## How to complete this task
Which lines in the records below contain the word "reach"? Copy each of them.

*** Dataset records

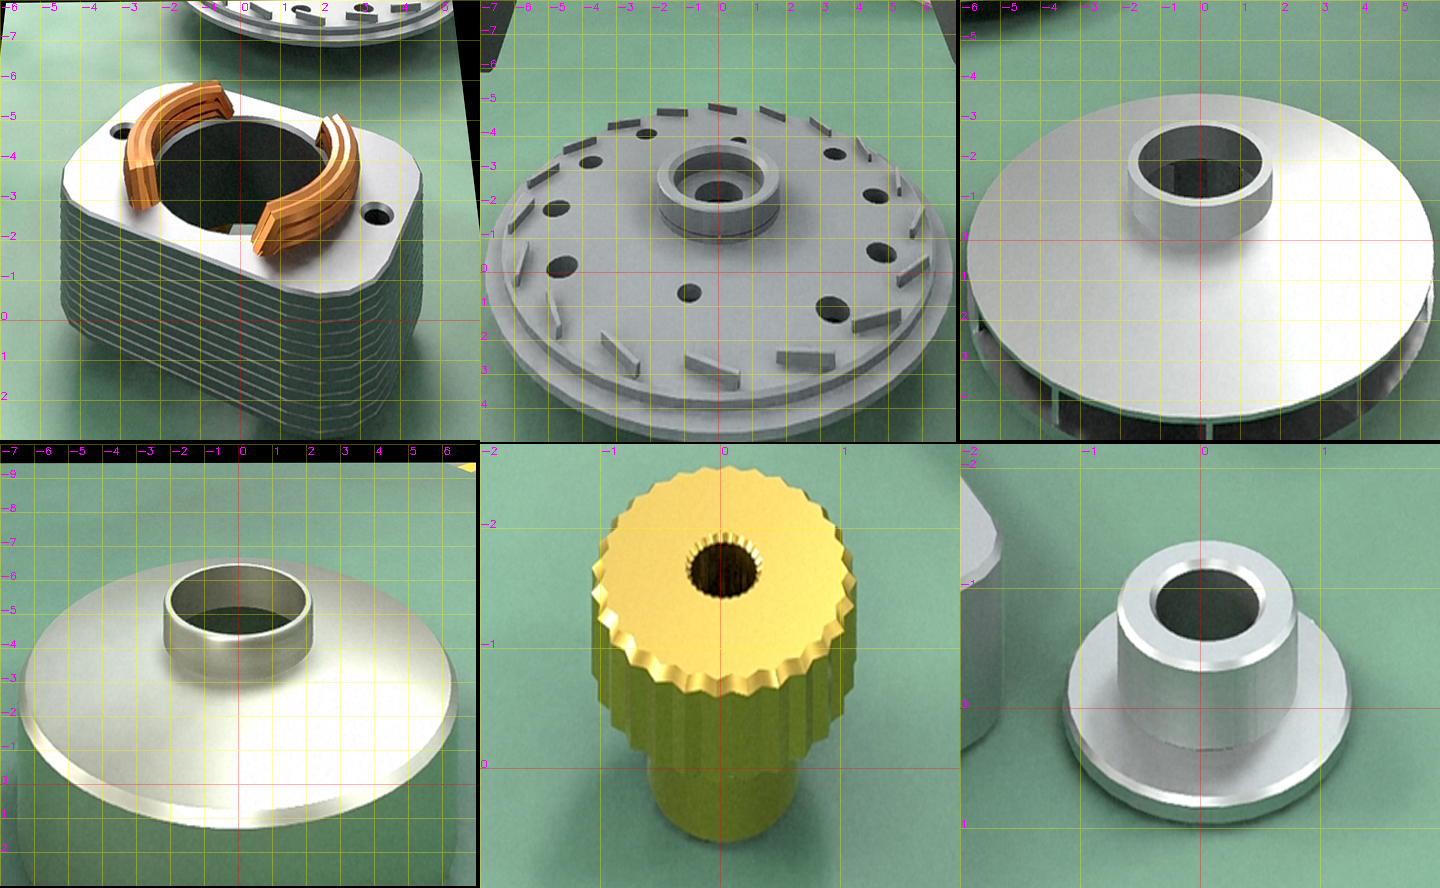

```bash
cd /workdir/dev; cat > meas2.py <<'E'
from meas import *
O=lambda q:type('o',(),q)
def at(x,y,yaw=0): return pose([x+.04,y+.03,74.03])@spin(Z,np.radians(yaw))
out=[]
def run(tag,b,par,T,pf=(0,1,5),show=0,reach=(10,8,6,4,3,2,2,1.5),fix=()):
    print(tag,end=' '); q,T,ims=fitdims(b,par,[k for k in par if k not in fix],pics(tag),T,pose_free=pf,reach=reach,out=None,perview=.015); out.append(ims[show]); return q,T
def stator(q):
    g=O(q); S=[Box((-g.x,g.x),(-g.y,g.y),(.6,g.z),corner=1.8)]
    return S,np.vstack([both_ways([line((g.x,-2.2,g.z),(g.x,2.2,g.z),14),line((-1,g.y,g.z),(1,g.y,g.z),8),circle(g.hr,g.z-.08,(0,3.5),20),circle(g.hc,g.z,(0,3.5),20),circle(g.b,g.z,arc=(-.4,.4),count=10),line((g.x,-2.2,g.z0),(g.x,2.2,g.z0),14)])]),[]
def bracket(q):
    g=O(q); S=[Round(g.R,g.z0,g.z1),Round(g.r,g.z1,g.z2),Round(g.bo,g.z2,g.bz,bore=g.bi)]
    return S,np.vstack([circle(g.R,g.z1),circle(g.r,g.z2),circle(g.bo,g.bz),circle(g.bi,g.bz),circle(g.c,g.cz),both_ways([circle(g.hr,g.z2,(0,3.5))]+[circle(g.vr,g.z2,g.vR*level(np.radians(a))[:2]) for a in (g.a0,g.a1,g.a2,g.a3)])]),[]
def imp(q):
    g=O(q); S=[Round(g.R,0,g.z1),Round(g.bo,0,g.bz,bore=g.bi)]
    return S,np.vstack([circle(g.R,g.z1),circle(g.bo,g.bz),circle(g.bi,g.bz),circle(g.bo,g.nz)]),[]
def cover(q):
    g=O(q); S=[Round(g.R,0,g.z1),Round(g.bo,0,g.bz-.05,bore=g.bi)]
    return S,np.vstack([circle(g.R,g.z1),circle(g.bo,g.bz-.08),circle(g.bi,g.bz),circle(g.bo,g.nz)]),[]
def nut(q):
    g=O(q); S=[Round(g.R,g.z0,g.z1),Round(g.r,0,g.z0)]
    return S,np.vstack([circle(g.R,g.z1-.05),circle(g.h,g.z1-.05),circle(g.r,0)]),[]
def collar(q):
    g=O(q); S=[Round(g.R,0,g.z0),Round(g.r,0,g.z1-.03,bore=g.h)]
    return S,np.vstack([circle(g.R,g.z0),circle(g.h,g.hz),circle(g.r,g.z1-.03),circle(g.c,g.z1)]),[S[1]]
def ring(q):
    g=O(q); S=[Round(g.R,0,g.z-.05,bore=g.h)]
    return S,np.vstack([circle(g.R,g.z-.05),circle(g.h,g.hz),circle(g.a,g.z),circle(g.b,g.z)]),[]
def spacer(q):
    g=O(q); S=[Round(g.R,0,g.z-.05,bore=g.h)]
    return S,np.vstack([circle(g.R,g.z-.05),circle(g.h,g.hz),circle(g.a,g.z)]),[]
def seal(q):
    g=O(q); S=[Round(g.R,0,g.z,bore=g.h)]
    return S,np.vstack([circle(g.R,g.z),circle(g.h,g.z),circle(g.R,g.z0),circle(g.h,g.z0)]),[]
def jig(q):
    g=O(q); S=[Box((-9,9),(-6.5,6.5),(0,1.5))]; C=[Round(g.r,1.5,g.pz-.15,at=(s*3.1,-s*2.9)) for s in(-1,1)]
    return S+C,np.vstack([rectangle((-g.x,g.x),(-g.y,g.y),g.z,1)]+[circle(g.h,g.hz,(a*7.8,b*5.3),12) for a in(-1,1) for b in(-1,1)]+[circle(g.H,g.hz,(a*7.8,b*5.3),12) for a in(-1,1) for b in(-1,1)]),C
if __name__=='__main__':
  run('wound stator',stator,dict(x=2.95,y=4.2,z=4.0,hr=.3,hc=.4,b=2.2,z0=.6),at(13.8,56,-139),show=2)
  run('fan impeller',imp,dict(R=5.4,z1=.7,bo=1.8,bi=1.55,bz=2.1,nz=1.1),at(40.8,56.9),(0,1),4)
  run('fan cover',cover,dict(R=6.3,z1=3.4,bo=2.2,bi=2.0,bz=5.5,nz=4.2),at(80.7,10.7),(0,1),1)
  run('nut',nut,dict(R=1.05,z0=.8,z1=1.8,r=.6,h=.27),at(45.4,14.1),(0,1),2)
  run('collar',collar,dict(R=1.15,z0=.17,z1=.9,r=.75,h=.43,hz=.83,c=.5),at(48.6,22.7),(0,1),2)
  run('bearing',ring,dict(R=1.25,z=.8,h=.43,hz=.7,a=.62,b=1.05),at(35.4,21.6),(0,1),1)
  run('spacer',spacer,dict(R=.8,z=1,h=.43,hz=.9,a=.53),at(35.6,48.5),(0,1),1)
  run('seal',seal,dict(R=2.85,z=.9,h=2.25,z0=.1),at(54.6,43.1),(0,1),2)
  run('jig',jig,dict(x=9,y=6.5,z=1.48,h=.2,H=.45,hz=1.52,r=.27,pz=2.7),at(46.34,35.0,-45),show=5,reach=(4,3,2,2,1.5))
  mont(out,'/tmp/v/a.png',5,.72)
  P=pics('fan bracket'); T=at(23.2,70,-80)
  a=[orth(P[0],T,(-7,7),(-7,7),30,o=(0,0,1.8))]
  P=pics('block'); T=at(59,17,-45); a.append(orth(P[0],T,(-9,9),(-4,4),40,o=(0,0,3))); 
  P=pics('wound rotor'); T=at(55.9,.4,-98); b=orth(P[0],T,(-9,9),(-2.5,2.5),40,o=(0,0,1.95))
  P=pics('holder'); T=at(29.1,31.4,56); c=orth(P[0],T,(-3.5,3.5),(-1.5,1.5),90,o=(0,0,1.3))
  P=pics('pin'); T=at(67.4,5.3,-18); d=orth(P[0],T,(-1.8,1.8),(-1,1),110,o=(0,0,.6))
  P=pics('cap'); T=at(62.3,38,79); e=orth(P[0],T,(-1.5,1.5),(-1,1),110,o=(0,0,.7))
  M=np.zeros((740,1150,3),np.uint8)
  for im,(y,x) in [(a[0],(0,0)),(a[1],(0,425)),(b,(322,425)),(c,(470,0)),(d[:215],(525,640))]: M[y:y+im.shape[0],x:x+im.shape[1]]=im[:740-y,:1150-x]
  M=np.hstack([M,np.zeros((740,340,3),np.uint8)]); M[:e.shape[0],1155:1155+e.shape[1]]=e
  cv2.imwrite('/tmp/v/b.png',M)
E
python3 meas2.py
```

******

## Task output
def run(tag,b,par,T,pf=(0,1,5),show=0,reach=(10,8,6,4,3,2,2,1.5),fix=()):
    print(tag,end=' '); q,T,ims=fitdims(b,par,[k for k in par if k not in fix],pics(tag),T,pose_free=pf,reach=reach,out=None,perview=.015); out.append(ims[show]); return q,T
  run('jig',jig,dict(x=9,y=6.5,z=1.48,h=.2,H=.45,hz=1.52,r=.27,pz=2.7),at(46.34,35.0,-45),show=5,reach=(4,3,2,2,1.5))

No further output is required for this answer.